RBCs interact with cells

RBCs can interact with other cells, including leukocytes, platelets, and endothelial cells. For example, RBC ICAM-4 can bind leukocyte β₁ and β₂ integrins [68,69] and platelet α_IIbβ₃ [70]. RBC ICAM-4 also interacts with integrin α_v [71]. RBCs are the first cells to adhere to ferric chloride-treated, intact arterial endothelium, prior to the arrival of platelets [72]. This interaction is not dependent on von Willebrand factor or GP1bα; however, the molecular receptors on RBCs and the endothelium that mediate this interaction have not been identified [72]. Interestingly, RBCs exhibit temporal changes in gene expression during erythropoiesis [73], suggesting stage-specific receptors may decorate RBCs during differentiation and further refine these interactions.

RBCs support thrombin generation

A small percentage (~0.5%) of RBCs circulate with exposed phosphatidylserine (PS) on their outer membranes [74], suggesting RBCs can assemble prothrombinase complexes and support thrombin generation. Interestingly, although levels of both PS-positive RBCs and platelets are elevated in patients with SCD genotypes, only PS-positive RBCs correlate with circulating biomarkers of coagulation activation, including F1.2 and _D-dimer [74]. This finding suggests PS-positive RBCs are the primary cell responsible for thrombophilia in SCD. In vitro studies support this premise; when added to platelet-poor plasma, RBCs shorten the lag time and increase the peak of thrombin generation similar to that seen with platelets [75,76], although in contrast to platelets, thrombin generation on RBCs occurs through the meizothrombin pathway [77]. RBCs can also produce microvesicles that activate proco-agulant and complement pathways in vitro [78–80]. These findings suggest RBCs promote VT and that blocking RBC incorporation in venous thrombi would decrease fibrin formation.

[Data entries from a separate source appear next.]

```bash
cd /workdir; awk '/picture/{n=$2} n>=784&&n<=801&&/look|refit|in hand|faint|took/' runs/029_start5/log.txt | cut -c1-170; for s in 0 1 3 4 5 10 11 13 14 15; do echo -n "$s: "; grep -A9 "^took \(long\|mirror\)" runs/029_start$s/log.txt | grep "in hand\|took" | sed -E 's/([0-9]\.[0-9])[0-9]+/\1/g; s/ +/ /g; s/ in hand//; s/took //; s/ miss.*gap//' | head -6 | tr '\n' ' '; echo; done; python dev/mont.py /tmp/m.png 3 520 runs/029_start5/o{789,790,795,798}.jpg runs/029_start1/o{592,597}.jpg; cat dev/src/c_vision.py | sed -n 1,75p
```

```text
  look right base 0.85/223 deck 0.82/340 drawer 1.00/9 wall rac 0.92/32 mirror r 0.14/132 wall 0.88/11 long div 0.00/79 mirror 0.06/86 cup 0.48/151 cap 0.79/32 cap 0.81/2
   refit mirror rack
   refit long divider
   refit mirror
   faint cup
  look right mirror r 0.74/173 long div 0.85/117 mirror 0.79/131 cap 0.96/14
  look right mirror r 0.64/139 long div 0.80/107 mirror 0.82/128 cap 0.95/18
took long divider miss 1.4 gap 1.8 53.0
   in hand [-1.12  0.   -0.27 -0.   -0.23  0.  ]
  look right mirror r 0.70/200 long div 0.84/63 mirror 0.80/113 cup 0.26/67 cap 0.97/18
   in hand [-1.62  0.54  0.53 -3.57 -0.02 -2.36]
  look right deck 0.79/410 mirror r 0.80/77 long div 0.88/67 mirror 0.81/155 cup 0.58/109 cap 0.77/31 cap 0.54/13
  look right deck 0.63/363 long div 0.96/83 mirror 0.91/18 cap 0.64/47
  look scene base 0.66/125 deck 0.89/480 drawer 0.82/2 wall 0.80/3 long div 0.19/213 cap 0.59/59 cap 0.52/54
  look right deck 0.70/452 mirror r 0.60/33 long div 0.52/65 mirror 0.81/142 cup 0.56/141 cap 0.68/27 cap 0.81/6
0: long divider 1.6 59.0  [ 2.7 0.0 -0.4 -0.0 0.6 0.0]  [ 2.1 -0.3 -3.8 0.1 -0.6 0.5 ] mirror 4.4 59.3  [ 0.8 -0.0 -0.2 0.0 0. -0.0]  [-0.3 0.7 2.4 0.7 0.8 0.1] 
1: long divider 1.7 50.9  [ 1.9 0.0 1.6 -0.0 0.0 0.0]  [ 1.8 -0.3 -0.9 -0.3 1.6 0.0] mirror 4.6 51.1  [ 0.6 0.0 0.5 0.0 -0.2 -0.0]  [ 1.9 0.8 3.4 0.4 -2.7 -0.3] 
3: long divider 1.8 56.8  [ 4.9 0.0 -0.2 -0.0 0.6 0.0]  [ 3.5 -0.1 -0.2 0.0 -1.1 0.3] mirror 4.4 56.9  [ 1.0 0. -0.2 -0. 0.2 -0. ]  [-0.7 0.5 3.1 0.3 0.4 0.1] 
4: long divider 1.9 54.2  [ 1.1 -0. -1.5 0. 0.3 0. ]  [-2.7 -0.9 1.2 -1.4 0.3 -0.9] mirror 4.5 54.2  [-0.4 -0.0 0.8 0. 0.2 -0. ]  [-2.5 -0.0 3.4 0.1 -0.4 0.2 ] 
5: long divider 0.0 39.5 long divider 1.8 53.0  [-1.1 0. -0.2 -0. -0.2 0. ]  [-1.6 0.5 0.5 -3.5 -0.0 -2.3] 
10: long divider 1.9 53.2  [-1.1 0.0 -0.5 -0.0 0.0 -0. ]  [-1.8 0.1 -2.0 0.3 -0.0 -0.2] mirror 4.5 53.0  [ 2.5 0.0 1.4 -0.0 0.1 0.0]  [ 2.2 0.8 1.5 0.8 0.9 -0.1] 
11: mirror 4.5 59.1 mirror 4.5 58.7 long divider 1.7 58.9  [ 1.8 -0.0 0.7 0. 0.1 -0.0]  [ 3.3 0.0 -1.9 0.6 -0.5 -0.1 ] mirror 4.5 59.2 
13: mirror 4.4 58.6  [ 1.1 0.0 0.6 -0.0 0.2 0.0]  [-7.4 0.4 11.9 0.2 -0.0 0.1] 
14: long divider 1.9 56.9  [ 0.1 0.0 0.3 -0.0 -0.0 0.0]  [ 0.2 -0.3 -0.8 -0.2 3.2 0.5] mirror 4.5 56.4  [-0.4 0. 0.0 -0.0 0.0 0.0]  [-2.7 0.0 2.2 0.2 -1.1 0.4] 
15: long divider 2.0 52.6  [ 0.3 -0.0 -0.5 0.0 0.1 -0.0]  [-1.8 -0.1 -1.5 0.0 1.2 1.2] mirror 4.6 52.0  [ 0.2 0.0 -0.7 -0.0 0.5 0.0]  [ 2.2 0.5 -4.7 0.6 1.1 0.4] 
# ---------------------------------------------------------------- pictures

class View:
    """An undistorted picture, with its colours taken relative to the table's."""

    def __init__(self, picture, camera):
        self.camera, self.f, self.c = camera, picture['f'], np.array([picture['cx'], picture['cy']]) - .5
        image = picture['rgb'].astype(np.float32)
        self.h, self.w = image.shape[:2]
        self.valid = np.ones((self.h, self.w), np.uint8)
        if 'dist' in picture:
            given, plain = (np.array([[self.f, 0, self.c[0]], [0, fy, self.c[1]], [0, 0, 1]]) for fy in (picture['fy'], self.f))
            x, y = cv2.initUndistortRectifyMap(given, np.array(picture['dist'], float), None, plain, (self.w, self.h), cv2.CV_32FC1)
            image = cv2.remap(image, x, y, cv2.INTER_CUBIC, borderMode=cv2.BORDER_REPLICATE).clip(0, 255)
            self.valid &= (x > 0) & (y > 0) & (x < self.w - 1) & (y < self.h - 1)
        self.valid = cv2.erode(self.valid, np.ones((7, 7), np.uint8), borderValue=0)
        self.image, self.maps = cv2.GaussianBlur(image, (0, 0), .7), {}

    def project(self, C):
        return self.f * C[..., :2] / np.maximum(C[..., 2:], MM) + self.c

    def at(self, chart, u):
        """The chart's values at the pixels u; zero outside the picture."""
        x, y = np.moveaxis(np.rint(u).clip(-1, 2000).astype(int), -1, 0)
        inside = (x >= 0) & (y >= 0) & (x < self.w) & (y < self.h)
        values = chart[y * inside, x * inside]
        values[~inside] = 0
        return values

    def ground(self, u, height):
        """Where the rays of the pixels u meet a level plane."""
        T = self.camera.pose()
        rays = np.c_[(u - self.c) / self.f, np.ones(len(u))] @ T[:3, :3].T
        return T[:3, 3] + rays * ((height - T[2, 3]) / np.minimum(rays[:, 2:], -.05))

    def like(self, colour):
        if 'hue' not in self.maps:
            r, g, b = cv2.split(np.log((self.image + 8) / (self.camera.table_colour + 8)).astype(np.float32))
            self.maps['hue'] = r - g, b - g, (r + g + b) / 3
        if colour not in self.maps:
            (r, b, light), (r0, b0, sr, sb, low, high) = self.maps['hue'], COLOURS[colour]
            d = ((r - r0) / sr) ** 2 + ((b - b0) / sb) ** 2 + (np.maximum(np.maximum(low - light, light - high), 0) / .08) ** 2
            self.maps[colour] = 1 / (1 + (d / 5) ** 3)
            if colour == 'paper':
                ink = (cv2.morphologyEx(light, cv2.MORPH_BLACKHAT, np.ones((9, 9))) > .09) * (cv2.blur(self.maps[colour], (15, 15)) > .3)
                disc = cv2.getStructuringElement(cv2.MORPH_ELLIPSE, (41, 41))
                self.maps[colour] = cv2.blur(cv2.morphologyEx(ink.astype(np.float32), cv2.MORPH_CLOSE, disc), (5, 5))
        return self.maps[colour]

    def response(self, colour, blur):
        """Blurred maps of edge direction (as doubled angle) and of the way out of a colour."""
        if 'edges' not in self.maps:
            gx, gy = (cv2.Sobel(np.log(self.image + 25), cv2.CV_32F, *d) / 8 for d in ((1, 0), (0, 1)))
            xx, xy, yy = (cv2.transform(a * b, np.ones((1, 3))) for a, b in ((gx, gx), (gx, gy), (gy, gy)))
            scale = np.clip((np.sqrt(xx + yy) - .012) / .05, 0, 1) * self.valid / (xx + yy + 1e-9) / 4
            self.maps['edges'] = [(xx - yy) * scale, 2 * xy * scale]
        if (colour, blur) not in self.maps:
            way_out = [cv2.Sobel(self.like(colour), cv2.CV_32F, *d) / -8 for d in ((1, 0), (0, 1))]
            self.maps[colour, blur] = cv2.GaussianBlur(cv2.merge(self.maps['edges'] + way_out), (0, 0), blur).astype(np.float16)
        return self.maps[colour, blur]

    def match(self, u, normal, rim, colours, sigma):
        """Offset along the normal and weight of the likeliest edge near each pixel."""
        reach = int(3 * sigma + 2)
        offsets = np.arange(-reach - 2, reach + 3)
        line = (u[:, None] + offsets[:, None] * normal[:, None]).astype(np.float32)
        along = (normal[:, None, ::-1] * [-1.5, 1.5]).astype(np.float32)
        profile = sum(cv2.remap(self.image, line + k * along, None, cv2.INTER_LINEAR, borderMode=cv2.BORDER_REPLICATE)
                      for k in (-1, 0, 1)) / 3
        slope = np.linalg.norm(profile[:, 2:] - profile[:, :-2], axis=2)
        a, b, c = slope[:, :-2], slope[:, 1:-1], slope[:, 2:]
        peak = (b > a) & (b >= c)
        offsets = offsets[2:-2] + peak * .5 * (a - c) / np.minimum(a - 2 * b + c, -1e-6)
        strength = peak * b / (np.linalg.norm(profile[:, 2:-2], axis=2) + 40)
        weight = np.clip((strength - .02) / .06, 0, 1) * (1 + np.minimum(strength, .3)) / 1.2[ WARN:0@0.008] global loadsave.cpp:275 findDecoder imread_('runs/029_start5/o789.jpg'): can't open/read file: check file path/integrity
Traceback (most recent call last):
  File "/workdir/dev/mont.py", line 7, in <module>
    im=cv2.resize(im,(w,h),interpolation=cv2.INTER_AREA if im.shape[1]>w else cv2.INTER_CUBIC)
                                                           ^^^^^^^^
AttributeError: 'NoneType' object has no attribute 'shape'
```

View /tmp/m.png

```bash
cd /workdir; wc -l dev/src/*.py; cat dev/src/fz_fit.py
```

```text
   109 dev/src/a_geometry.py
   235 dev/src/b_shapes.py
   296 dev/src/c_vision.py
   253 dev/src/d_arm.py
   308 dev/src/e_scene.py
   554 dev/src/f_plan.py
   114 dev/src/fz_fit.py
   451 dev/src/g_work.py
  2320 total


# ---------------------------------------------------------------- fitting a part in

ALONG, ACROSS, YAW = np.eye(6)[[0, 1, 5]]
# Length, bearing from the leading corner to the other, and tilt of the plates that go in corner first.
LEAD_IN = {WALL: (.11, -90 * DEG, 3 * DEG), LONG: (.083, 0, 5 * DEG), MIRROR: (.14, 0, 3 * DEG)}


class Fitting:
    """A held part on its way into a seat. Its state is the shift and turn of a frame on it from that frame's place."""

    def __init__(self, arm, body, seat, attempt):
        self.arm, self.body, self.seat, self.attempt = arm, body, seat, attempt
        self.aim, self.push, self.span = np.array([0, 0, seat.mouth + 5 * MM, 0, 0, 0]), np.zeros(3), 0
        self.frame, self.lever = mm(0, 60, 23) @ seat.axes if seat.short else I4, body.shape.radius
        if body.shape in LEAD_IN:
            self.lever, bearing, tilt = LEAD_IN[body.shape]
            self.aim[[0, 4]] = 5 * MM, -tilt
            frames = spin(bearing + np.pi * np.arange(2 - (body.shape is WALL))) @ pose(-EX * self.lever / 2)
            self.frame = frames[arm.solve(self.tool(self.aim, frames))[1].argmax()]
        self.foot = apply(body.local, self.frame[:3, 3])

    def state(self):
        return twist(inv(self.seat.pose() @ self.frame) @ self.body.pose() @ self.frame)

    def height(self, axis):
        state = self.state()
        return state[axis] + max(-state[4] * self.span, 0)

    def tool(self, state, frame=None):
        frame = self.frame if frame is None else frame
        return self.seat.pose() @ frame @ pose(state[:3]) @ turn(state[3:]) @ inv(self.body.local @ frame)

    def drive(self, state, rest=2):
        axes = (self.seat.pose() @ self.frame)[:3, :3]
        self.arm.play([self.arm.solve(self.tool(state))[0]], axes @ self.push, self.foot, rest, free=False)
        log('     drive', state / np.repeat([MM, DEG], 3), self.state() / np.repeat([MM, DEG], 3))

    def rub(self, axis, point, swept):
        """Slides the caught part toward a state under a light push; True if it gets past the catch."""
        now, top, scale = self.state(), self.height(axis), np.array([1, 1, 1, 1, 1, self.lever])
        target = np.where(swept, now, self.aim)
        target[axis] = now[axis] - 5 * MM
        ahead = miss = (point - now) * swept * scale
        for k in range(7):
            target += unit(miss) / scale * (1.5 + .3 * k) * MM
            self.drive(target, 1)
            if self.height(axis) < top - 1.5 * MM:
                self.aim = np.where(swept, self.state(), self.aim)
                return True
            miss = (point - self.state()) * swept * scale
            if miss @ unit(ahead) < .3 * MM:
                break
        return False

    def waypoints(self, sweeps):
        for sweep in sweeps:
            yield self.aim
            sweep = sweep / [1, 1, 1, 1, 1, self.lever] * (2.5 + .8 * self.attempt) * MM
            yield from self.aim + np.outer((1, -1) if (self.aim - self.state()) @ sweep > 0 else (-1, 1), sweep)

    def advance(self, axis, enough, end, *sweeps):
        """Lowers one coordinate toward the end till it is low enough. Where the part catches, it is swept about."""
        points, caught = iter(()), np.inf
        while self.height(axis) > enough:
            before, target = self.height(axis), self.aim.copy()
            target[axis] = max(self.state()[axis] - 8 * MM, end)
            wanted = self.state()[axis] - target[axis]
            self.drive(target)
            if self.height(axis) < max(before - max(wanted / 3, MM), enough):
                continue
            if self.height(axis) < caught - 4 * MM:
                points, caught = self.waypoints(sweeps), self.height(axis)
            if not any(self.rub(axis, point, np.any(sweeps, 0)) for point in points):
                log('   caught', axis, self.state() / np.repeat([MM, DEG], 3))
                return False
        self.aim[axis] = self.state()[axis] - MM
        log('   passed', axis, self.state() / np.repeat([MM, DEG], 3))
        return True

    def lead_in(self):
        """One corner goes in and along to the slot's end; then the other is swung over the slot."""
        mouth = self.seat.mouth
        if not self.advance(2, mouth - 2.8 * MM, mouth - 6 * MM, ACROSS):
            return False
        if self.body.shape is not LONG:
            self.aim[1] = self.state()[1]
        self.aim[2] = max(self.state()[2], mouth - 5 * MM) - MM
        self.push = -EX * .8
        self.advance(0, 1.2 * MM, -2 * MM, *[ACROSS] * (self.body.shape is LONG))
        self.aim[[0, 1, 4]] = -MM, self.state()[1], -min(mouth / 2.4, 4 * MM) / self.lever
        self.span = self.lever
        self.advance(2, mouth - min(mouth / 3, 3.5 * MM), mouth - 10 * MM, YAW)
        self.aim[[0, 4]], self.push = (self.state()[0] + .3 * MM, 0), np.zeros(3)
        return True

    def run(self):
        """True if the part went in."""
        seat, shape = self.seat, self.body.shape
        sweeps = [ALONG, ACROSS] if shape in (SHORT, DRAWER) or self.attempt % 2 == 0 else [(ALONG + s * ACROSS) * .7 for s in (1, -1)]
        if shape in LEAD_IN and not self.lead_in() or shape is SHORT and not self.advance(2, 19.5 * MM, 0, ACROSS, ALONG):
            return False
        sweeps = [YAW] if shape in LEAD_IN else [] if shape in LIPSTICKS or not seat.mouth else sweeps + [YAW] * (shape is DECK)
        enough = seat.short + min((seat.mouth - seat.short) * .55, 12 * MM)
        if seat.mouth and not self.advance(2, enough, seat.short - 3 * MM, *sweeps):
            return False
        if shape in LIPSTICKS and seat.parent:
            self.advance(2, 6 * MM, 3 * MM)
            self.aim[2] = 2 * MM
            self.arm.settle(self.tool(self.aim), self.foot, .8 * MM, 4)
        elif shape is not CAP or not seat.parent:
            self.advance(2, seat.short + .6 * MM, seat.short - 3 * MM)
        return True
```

RBCs alter fibrin structure and stability

RBCs alter fibrin network structure [81,82] and reduce fibrin network permeability [83]. RBCs also suppress plasmin generation and reduce clot dissolution [82]. In the presence of the substantial contractile forces induced by platelets during clot retraction [84,85], RBCs are dramatically compressed, which further reduces clot permeability and restricts access of fibrinolytic enzymes to the clot [2,86]. Although this phenomenon was noted in thrombi harvested from the arterial vasculature [2], intravascular clot contraction and polyhedrocyte formation is likely to have a significant impact on VT as well, because these thrombi contain platelets and large numbers of RBCs. These data suggest reducing RBC content in thrombi may be a novel therapeutic approach for reducing VT.

Conclusions

Continued studies are needed to delineate the pathophysiologic mechanisms that mediate fibrinogen, FXIII, and RBC interactions during VT. Identification of the RBC receptor that binds fibrin(ogen), and characterization of the FXIIIa substrate that mediates RBC retention in retracted clots may provide new therapeutic targets for reducing blood viscosity and decreasing VT. Importantly, future investigations of pathologic mechanisms mediating VT should utilize holistic systems that include plasma and cells and permit the dynamic interplay between fibrinogen, FXIII, and RBCs that occurs during VT in vivo.